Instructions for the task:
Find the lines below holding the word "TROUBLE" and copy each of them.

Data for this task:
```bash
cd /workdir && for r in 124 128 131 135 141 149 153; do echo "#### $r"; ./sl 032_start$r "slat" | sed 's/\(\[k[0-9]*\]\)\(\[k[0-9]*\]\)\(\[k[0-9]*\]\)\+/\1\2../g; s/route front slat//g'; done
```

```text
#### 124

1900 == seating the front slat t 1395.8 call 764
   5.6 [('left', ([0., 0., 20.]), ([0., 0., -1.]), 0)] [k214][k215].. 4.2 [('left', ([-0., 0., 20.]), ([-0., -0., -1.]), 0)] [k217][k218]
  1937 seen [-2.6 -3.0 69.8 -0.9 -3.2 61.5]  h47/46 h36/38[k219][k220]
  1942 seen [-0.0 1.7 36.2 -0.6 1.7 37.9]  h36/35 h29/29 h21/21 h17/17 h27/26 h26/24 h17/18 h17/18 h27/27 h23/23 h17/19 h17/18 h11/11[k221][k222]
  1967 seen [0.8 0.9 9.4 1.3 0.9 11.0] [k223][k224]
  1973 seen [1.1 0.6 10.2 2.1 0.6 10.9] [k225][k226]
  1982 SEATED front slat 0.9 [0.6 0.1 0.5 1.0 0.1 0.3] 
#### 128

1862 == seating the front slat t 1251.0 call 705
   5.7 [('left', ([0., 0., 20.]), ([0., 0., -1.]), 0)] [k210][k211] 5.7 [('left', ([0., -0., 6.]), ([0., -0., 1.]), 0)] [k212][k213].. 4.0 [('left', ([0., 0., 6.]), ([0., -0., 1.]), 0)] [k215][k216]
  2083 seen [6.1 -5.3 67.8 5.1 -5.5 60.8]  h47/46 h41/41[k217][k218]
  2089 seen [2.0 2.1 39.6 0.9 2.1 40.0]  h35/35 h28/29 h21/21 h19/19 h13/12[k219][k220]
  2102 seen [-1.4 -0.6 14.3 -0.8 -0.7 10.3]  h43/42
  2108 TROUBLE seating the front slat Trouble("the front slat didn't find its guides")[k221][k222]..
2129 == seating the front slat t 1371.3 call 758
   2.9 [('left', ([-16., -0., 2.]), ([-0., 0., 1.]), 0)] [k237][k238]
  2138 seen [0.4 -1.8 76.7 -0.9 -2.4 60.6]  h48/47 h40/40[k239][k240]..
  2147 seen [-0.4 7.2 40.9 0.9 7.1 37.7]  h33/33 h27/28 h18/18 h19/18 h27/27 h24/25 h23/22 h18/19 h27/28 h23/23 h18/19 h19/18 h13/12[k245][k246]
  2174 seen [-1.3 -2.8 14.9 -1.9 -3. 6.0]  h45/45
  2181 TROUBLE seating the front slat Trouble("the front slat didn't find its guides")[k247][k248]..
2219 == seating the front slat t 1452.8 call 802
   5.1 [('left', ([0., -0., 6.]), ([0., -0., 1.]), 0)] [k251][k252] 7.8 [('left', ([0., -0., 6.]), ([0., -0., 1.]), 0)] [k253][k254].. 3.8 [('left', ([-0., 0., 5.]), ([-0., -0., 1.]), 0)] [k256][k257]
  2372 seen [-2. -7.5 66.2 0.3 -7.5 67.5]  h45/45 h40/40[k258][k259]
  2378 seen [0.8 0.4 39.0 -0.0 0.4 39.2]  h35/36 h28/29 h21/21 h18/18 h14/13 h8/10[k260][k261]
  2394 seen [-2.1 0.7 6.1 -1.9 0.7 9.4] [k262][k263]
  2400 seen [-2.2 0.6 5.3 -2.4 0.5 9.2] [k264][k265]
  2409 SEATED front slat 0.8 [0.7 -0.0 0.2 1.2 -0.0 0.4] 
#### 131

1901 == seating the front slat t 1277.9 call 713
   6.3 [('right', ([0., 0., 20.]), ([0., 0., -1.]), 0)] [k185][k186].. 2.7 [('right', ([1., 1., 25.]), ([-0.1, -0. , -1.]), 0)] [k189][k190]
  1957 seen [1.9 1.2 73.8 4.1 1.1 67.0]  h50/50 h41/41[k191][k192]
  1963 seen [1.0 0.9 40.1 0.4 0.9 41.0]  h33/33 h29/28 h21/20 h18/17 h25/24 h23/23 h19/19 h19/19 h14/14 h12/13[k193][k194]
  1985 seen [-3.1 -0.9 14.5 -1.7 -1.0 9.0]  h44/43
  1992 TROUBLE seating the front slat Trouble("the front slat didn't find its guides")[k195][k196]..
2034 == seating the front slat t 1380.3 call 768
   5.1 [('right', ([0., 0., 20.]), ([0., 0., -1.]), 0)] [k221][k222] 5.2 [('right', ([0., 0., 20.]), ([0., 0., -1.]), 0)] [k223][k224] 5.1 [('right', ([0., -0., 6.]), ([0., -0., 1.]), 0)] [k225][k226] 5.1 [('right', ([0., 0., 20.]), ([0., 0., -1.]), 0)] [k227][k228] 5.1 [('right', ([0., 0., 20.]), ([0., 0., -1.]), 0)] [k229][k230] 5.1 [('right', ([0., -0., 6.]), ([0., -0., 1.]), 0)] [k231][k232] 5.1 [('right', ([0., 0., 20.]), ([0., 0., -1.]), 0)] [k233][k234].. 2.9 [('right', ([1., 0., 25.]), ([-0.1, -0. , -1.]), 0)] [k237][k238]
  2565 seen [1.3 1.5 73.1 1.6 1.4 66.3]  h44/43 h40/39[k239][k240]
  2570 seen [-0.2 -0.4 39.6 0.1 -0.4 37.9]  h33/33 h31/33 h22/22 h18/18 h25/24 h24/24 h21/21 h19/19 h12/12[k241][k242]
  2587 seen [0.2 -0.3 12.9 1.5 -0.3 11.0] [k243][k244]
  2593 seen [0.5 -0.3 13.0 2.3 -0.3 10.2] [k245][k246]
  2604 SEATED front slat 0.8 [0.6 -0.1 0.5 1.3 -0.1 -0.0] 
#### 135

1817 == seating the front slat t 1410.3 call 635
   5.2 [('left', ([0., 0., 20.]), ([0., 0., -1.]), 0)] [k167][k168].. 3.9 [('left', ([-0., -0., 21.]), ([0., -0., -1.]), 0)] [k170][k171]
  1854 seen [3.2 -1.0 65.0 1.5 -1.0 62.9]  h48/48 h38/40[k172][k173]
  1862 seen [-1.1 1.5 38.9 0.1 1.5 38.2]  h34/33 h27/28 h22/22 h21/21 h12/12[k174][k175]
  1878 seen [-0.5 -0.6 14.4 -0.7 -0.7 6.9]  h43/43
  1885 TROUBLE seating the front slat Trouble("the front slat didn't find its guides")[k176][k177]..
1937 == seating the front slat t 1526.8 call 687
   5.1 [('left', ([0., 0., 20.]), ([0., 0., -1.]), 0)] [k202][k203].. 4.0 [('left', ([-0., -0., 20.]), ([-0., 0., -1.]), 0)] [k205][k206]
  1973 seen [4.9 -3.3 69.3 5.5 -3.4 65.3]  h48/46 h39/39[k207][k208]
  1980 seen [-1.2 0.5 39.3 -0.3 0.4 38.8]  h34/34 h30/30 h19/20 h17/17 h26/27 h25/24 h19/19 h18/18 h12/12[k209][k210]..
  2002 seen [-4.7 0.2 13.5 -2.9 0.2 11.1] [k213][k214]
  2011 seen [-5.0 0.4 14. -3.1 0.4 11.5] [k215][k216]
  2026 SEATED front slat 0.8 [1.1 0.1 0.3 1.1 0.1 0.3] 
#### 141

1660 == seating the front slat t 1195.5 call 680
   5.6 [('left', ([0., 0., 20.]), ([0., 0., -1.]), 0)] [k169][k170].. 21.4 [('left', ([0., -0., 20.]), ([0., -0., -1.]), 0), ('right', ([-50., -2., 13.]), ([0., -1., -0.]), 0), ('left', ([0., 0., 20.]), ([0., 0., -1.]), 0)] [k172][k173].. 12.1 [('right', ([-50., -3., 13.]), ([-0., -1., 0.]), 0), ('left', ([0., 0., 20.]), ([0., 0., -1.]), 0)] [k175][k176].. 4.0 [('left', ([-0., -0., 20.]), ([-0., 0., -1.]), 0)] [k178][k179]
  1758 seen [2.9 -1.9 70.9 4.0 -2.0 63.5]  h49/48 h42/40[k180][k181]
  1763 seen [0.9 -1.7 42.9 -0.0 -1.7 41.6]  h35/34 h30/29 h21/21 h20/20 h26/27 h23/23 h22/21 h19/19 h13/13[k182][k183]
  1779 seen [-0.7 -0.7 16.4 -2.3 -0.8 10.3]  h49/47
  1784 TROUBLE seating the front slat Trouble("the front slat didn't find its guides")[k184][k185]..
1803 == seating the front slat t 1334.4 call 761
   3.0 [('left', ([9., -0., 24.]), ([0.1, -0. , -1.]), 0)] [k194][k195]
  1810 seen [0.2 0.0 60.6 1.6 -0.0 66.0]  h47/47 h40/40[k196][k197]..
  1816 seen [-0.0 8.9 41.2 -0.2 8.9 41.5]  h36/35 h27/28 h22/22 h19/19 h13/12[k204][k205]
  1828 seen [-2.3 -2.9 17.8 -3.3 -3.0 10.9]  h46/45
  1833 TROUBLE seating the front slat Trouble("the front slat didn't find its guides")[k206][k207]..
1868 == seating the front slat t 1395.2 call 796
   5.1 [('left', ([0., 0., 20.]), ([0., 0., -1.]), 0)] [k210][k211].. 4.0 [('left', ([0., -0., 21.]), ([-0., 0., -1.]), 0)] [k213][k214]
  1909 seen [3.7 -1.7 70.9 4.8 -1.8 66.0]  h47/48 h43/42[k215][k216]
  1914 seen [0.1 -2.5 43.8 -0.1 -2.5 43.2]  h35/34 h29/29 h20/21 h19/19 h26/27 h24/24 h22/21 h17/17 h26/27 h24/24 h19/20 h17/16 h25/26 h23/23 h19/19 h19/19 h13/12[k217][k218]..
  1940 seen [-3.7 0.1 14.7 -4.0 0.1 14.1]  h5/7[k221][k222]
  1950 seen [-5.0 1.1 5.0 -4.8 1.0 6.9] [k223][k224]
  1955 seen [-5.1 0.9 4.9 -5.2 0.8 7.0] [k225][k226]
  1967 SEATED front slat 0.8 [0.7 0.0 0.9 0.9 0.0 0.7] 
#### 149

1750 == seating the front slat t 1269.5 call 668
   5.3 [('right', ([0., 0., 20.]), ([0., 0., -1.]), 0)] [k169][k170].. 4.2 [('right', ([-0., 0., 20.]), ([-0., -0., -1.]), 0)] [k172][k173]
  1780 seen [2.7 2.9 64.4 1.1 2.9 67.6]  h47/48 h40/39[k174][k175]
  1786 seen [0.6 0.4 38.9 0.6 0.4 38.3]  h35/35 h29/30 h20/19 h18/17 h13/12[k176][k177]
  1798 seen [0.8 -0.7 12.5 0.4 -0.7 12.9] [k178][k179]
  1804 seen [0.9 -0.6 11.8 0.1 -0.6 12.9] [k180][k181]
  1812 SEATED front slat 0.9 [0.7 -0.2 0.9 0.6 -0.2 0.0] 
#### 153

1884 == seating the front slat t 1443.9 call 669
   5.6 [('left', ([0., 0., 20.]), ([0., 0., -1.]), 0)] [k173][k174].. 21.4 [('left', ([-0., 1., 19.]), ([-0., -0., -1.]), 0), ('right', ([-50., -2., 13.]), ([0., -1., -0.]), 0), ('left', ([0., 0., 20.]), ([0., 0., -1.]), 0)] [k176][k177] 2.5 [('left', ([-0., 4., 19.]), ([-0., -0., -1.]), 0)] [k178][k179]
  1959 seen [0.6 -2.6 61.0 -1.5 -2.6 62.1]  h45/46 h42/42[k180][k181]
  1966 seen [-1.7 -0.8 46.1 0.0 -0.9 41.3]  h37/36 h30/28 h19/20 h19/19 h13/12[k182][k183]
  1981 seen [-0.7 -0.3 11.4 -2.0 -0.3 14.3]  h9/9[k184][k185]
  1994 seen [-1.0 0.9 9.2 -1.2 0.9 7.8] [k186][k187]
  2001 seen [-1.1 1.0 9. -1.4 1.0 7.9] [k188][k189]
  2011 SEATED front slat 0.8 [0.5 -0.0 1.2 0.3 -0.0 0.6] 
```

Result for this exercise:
  2108 TROUBLE seating the front slat Trouble("the front slat didn't find its guides")[k221][k222]..
  2181 TROUBLE seating the front slat Trouble("the front slat didn't find its guides")[k247][k248]..
  1992 TROUBLE seating the front slat Trouble("the front slat didn't find its guides")[k195][k196]..
  1885 TROUBLE seating the front slat Trouble("the front slat didn't find its guides")[k176][k177]..
  1784 TROUBLE seating the front slat Trouble("the front slat didn't find its guides")[k184][k185]..
  1833 TROUBLE seating the front slat Trouble("the front slat didn't find its guides")[k206][k207]..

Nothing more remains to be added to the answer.